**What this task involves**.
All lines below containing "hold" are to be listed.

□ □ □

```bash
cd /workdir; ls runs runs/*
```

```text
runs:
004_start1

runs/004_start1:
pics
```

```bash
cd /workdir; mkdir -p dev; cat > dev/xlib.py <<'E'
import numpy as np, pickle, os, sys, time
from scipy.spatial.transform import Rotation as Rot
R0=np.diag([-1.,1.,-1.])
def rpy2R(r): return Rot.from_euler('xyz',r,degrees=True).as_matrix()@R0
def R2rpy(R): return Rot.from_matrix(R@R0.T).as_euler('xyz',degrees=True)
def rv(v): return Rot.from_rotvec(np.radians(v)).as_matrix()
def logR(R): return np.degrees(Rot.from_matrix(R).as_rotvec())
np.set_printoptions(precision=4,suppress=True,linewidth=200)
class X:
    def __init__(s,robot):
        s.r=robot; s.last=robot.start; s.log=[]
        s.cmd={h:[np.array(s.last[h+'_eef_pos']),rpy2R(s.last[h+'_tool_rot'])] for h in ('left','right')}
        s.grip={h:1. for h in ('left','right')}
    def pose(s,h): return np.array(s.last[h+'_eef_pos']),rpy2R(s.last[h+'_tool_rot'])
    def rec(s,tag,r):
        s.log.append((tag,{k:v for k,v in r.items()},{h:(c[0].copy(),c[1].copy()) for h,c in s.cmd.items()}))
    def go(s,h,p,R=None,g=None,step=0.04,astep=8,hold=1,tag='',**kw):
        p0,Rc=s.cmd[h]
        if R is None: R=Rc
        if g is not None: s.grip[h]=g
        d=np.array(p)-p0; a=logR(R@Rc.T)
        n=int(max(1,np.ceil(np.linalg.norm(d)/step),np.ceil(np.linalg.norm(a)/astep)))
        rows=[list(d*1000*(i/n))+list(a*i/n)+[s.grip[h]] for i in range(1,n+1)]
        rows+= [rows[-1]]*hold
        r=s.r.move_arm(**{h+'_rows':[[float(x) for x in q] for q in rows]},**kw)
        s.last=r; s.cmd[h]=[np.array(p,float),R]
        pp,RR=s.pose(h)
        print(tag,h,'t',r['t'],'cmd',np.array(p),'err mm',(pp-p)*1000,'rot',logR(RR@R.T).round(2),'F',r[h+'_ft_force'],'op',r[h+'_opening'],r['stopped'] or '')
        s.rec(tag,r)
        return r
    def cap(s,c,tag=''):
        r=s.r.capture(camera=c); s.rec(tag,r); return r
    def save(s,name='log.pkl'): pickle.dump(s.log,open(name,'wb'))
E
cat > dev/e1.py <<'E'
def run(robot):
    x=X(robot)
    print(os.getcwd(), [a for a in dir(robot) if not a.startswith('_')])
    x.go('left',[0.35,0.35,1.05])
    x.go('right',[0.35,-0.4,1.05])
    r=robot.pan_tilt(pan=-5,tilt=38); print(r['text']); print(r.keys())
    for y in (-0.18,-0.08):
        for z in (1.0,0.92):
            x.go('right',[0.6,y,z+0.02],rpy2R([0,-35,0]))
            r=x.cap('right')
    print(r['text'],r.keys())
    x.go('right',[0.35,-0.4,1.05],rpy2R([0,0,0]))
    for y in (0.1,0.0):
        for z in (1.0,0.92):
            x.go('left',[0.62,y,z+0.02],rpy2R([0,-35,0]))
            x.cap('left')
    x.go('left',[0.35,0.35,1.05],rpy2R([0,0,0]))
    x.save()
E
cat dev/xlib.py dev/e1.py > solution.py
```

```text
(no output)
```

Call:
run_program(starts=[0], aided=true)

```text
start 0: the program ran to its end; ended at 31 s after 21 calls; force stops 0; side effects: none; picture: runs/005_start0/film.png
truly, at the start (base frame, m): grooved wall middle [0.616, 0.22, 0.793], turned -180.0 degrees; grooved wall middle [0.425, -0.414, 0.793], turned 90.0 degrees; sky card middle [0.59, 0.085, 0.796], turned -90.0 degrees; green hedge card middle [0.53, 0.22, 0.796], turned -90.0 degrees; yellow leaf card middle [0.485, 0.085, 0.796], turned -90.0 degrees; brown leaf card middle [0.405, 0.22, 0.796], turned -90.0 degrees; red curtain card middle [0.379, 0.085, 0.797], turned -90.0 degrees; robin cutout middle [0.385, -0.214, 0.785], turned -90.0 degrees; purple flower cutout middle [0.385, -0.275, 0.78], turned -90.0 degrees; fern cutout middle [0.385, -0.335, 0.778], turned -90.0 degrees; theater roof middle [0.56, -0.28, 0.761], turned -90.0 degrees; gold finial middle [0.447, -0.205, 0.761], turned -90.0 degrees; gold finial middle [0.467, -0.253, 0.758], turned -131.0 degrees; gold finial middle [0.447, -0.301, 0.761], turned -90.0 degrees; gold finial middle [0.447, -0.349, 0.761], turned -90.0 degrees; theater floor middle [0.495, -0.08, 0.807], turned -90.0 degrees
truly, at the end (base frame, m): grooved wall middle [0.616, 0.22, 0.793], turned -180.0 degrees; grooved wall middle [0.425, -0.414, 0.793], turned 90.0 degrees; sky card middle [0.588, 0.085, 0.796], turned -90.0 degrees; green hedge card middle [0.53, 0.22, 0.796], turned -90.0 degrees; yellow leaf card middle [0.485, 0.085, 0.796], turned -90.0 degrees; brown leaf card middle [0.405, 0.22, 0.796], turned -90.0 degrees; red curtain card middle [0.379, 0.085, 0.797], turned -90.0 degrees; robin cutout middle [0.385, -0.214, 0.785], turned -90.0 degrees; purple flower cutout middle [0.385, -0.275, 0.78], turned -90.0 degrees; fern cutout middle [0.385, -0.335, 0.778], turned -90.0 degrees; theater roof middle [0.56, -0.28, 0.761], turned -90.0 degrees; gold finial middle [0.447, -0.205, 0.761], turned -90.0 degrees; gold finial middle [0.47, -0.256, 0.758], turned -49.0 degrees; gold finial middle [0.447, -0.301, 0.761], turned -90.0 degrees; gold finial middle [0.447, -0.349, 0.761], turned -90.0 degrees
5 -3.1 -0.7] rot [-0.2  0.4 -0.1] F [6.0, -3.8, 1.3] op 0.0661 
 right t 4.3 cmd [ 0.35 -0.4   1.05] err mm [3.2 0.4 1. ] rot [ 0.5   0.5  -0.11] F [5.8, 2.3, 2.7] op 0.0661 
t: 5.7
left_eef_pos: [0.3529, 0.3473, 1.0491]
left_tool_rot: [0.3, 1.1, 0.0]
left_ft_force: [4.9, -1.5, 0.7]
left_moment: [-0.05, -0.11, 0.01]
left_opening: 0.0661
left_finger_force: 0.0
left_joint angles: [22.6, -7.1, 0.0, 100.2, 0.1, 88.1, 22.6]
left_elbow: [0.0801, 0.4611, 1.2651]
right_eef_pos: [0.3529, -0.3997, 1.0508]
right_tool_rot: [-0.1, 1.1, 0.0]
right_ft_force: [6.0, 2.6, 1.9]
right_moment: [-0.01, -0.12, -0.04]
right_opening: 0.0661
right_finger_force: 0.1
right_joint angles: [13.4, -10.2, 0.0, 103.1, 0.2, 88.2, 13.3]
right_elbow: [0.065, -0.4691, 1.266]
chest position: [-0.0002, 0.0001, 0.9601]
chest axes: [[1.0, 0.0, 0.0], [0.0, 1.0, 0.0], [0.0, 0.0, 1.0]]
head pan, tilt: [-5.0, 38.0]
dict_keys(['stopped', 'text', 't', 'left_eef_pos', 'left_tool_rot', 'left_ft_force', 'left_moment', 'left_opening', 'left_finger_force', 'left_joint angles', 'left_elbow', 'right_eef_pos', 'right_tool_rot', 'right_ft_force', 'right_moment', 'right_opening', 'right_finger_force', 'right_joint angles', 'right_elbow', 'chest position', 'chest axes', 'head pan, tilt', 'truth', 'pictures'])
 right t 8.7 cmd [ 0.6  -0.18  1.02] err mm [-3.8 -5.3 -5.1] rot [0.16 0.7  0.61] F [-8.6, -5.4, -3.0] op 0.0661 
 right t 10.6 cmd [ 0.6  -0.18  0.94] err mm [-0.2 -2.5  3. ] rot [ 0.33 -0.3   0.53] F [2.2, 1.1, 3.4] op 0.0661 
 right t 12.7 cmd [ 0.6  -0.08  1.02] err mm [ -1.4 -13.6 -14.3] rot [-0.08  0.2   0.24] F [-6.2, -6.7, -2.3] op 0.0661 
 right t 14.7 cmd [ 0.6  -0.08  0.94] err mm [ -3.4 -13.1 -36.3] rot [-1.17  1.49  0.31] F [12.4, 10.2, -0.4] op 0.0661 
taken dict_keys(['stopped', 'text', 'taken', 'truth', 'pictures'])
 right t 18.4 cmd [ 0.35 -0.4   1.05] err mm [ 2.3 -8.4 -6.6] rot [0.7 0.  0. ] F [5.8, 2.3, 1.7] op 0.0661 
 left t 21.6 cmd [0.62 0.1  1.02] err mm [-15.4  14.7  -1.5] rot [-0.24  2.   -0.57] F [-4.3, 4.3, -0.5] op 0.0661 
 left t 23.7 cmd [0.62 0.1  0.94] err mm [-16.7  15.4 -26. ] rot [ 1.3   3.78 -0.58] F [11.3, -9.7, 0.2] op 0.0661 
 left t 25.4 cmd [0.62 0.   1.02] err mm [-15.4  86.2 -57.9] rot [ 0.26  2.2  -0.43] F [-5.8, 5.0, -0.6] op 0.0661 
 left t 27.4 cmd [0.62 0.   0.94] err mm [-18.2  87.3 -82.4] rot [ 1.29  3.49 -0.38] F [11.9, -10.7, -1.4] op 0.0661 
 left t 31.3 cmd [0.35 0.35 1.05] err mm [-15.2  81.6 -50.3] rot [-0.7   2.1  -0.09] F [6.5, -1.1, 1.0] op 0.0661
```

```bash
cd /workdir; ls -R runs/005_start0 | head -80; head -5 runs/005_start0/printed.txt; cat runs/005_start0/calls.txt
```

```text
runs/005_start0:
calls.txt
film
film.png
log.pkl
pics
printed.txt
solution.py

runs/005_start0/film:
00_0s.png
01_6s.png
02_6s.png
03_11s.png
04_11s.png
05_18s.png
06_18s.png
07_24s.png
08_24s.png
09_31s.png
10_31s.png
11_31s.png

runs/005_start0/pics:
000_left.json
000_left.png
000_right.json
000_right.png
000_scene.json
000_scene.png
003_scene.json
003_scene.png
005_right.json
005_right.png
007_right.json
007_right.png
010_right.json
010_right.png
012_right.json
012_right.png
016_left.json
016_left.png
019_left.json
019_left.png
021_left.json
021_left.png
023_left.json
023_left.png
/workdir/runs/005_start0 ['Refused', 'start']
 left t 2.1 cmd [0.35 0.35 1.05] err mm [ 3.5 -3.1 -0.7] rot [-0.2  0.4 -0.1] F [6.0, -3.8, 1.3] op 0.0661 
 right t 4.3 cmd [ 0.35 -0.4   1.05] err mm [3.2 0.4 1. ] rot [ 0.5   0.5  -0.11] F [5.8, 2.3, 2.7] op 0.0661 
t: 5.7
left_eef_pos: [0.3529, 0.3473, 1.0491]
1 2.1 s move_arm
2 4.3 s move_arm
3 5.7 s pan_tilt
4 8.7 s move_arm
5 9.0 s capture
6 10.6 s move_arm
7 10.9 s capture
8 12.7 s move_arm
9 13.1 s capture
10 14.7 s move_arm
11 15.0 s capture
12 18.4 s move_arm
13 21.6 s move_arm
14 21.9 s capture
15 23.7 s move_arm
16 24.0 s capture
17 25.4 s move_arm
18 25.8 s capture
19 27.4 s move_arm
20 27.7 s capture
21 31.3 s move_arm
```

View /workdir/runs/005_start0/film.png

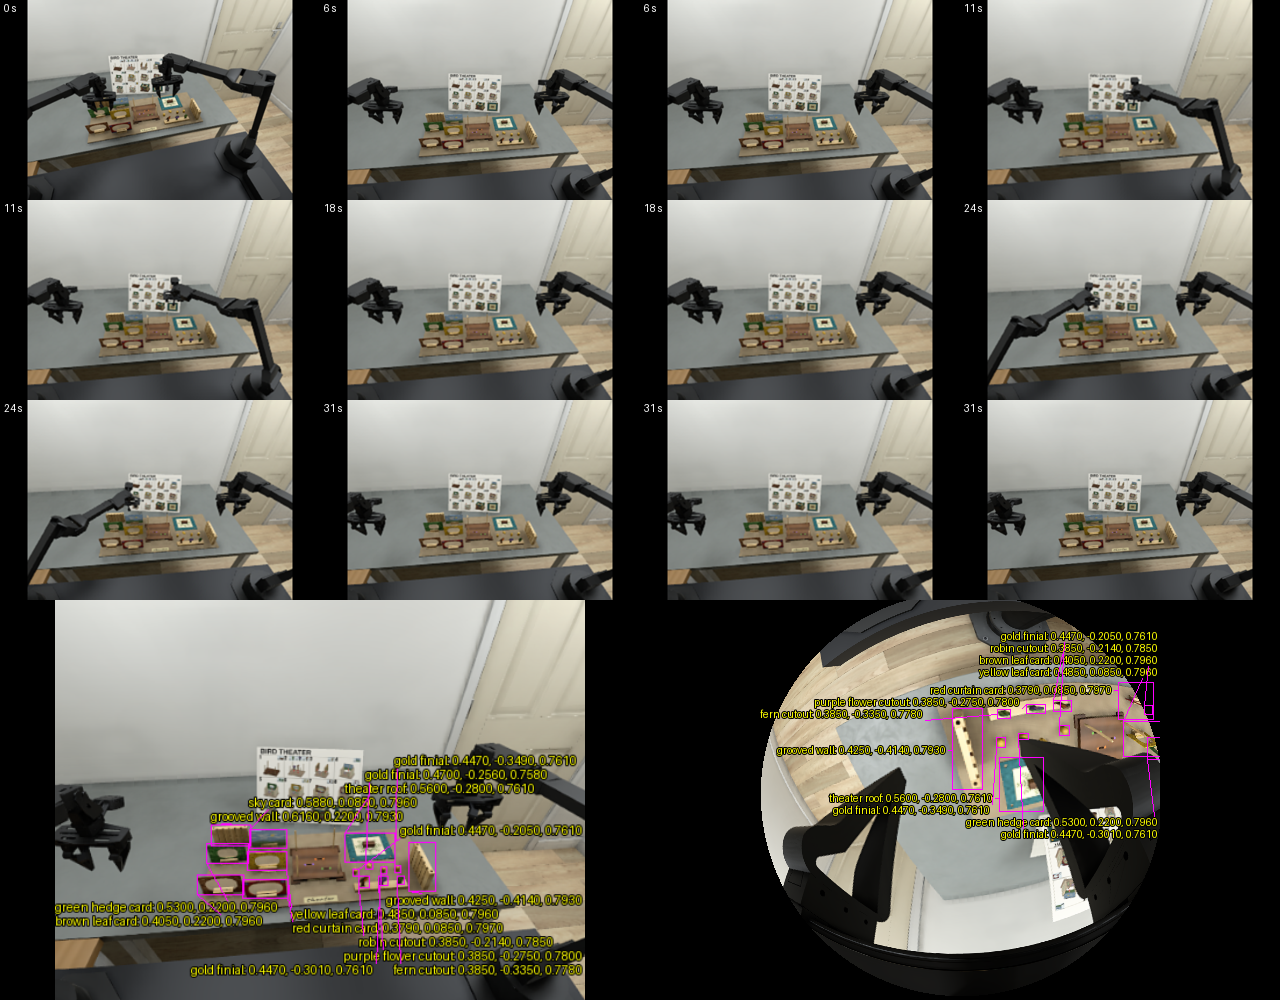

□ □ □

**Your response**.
    def go(s,h,p,R=None,g=None,step=0.04,astep=8,hold=1,tag='',**kw):
        rows+= [rows[-1]]*hold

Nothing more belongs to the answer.